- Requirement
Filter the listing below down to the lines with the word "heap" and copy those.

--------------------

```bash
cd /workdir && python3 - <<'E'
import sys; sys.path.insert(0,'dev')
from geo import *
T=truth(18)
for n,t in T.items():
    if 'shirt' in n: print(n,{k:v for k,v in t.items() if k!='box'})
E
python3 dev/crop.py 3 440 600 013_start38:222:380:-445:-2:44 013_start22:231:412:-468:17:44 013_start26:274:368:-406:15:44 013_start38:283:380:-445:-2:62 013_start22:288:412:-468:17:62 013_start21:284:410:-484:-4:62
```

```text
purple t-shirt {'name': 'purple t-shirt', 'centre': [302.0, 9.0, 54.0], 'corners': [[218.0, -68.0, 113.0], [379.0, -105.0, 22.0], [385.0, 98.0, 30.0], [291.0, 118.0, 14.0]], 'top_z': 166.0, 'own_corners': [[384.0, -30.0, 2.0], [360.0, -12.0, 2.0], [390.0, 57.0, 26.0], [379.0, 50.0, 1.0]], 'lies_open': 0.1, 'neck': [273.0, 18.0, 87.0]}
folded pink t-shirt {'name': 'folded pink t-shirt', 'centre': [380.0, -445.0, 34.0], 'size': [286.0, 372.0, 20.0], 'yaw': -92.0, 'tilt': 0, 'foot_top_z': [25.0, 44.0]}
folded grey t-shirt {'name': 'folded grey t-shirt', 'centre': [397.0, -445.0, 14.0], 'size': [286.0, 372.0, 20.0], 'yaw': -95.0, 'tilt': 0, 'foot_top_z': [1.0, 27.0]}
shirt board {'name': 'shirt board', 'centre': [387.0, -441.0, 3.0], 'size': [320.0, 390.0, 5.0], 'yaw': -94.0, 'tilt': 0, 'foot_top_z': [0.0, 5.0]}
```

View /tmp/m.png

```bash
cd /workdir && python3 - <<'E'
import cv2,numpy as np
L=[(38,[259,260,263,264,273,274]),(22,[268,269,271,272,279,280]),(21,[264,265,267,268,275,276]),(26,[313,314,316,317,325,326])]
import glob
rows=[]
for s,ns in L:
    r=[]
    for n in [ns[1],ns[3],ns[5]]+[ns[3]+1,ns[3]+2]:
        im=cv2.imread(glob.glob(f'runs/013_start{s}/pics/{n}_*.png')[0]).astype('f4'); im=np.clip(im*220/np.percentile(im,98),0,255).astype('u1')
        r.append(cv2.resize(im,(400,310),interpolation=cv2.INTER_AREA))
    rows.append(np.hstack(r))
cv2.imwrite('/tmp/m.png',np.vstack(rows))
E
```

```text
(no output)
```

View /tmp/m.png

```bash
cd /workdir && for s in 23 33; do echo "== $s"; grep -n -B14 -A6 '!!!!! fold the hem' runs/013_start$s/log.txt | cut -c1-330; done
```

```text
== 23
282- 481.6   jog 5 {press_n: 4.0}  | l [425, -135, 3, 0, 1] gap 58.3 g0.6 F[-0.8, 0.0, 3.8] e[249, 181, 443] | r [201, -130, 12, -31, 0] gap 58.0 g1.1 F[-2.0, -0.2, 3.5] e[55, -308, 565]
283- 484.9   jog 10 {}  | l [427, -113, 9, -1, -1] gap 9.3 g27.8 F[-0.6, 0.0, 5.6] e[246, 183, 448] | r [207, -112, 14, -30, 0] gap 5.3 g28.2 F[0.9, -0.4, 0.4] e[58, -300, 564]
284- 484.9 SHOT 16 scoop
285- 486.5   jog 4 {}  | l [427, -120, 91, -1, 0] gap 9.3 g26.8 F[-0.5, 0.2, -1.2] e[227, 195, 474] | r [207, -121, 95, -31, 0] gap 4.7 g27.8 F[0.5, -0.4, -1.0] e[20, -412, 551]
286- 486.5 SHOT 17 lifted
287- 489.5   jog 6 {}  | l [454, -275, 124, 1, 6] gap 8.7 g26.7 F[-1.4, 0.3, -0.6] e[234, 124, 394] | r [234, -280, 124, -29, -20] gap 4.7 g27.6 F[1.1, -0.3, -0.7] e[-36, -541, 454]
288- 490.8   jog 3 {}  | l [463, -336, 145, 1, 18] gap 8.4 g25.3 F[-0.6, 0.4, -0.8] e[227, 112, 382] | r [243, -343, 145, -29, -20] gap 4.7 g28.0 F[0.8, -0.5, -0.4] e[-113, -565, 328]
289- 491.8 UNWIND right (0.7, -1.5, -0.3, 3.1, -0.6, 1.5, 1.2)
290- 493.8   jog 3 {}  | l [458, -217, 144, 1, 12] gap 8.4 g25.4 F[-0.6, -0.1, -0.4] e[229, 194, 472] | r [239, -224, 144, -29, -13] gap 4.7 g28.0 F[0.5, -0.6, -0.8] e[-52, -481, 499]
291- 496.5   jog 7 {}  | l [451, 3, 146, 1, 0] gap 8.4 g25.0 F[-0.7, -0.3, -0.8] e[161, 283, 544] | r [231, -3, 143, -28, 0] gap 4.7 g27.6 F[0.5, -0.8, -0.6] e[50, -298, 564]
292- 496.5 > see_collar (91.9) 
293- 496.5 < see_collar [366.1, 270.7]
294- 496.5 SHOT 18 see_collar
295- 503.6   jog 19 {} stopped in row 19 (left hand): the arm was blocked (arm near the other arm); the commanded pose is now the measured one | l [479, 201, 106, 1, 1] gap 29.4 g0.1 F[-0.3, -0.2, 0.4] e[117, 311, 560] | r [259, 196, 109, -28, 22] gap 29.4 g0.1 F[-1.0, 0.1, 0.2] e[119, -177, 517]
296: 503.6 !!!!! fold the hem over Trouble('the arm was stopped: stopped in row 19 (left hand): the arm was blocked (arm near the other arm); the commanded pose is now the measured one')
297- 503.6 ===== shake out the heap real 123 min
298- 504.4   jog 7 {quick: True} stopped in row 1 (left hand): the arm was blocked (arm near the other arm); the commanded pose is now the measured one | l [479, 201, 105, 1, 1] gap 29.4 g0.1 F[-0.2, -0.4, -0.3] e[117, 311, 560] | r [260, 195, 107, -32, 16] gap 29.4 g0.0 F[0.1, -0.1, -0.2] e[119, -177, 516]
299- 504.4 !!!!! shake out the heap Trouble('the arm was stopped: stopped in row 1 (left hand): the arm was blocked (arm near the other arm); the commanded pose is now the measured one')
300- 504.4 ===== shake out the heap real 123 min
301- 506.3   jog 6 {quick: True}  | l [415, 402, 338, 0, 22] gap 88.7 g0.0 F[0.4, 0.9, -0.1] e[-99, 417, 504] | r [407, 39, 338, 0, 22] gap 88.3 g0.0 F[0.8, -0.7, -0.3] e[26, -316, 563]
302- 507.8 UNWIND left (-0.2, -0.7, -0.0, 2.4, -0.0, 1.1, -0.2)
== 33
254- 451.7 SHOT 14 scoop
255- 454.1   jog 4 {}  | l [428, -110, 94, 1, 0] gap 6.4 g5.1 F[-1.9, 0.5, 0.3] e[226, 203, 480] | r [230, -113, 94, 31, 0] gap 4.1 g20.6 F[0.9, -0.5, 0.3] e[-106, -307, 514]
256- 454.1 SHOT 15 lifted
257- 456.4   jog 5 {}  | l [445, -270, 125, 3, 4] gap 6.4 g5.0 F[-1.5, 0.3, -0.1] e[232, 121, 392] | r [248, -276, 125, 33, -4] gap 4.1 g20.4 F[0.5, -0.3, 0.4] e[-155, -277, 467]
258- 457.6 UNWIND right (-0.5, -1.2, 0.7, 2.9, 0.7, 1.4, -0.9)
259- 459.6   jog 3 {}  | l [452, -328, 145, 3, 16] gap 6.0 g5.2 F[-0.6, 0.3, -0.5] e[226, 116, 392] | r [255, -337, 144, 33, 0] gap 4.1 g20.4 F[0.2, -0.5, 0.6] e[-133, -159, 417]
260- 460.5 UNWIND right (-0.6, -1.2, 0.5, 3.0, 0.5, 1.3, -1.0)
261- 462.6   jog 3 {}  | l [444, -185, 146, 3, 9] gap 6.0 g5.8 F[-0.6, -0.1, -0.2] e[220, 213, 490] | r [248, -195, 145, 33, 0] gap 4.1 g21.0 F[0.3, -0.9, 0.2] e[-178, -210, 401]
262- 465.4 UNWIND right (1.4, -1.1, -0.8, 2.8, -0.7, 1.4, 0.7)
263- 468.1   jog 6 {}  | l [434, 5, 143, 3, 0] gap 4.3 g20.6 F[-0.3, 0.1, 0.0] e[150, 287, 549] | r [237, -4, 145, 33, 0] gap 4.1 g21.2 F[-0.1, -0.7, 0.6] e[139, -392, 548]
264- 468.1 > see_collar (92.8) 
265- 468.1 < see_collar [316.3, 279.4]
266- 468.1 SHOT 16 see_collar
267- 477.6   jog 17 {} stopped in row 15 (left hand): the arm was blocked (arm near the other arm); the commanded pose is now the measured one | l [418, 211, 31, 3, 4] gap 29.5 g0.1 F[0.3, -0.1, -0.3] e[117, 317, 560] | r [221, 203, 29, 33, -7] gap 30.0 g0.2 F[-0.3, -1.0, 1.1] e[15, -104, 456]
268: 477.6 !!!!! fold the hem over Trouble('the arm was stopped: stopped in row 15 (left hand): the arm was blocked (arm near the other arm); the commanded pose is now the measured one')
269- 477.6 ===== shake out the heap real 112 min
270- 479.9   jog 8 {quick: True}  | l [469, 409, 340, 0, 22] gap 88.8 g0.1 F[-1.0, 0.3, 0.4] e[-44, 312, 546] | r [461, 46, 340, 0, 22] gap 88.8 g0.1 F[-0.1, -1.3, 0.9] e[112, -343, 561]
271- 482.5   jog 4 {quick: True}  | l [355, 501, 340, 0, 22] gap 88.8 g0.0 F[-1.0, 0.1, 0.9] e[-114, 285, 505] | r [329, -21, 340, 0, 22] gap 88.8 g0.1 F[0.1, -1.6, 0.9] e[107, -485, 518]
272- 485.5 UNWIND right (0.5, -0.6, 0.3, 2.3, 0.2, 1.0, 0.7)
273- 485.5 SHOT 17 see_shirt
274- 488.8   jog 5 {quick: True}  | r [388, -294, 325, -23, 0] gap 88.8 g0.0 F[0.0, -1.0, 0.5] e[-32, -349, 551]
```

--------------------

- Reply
297- 503.6 ===== shake out the heap real 123 min
299- 504.4 !!!!! shake out the heap Trouble('the arm was stopped: stopped in row 1 (left hand): the arm was blocked (arm near the other arm); the commanded pose is now the measured one')
300- 504.4 ===== shake out the heap real 123 min
269- 477.6 ===== shake out the heap real 112 min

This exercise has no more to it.